Zhan y Xiuying siguen inmóviles. Dejaron las bocas abiertas para calentar el nido, como dos águilas que, desplumadas, abren el pico para intentar el calor del aliento mamífero. Sus únicos movimientos son los que ocurren en sus cerebros. Zhan está teniendo un sueño: dos militares compiten por su cabeza para ganar un concurso. Un sable les corta la cabeza a los tres, pero el juez del juego cuenta solo una. Su voz sale por el cuello cortado, hueca como si saliera por una tubería: –Somos tres–, dice, y las montañas machos y hembras se devuelven el eco en un zigzag hasta que el tres se pierde por los canales de la cordillera, por las axilas, las ingles de los cadáveres que reclaman el número que les corresponde.
Tras bajarse los pantalones el soldado pidió a los otros que acercaran a la madre. Le destapó el torso y puso la boca del bebé en uno de los pechos. Cada vez que el niño trataba de succionar, el soldado volvía a separarle del pezón, hasta que al fin le sujetó a la altura de su cabeza para decirle:
–¿Sabes? Tu madre no tiene leche. Pero yo sí.
Rozó entonces con su pene la boca del niño que, azuzado por el hambre, comenzó a chupar. Aunque el sexo del soldado era demasiado grande para su boca, el hombre se lo metía a la fuerza. El pene comenzó a levantarse y el soldado empujaba la cabeza del niño conforme el placer le subía a la cara, apartándole de sus compañeros, de la burla, de la risa. La madre aguantaba, resistía, no quería moverse, esperando que la eyaculación llegara antes de que su hijo se asfixiara. Cuando el soldado logró terminar, arrojó a los brazos de la madre al niño inerte.

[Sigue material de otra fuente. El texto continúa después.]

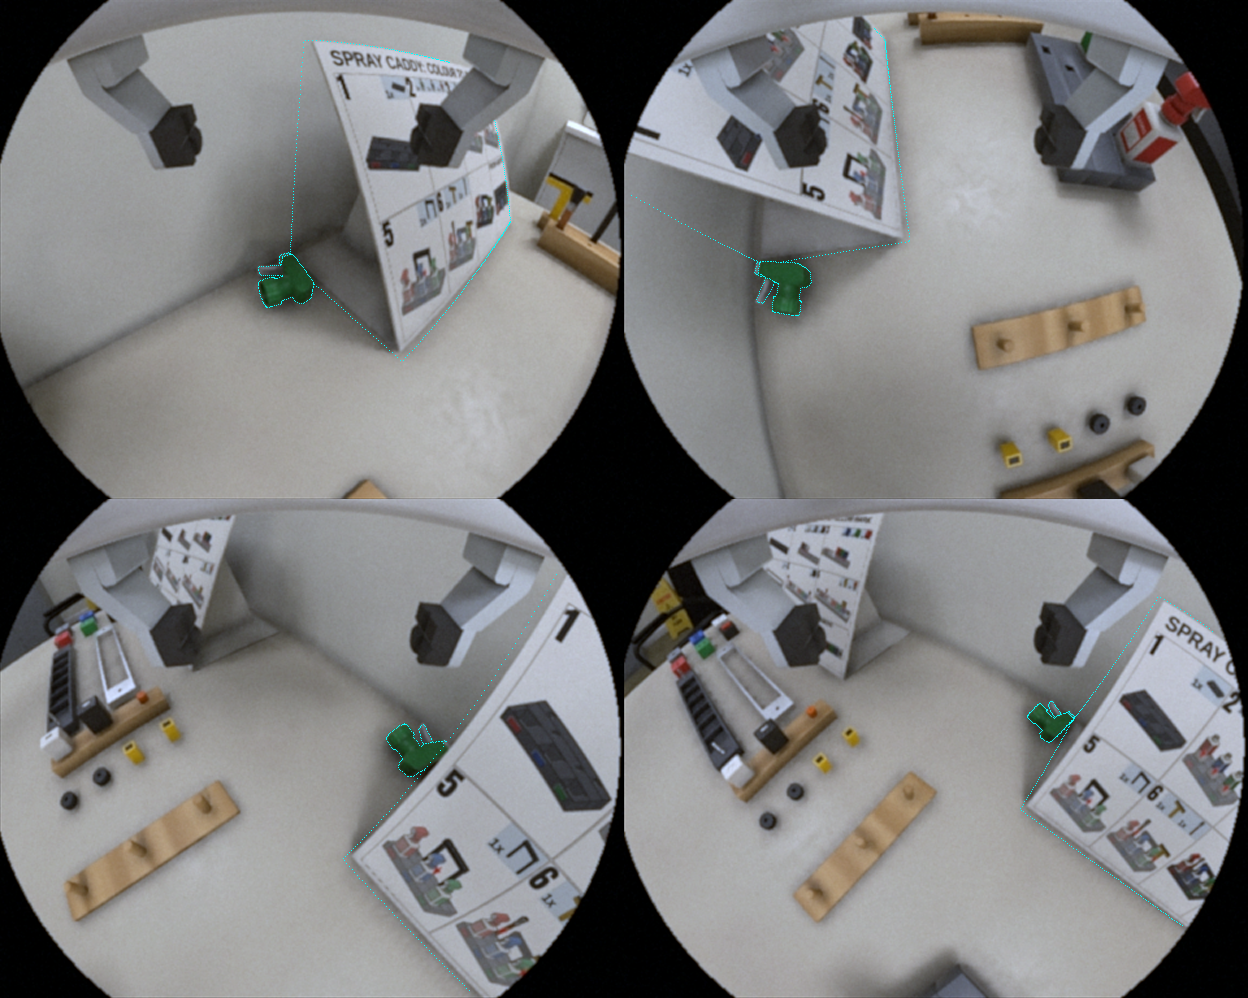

Pero Zhan Wu no murió. Mientras los soldados se iban alejando la madre intentó ocultar ese hilito de vida que empezó con un pequeño gimoteo y terminó con un llanto recién nacido. Quizás el miedo le despertó la leche, y cuando el niño volvió a alimentarse su madre supo que la matanza de Nanking les dejaría a ellos con vida. Nunca se lo dijo a Zhan, pero hoy, treinta años después, las células del hombre deben de guardar algo de memoria porque, para aquel bebé que ahora es padre, la visión del hijo que se muere hambriento le provoca una reacción corporal. La agonía de su niño tonifica cada uno de sus músculos. Es como un despertar hormonal que ocurre de un minuto a otro. En este vigor destapa el escote de Xiuying y comprueba que sus senos siguen vacíos. Ella no reacciona ya a nada, pero Zhan sí siente; todo su cuerpo parece receptivo a un nuevo estímulo, a una erección que, como unas glándulas mamarias que se llenan, le llevan a realizar un movimiento instintivo. Antes de abrir los ojos Xiuying escucha el sonido de su hijo que succiona a un metro de ella. El niño bebe la leche materna del padre y Xiuying, adormilada, comienza a despertar de la profundidad del sueño con su propio canto de paz: “la loba mira a su lobito beber la leche del caballito”.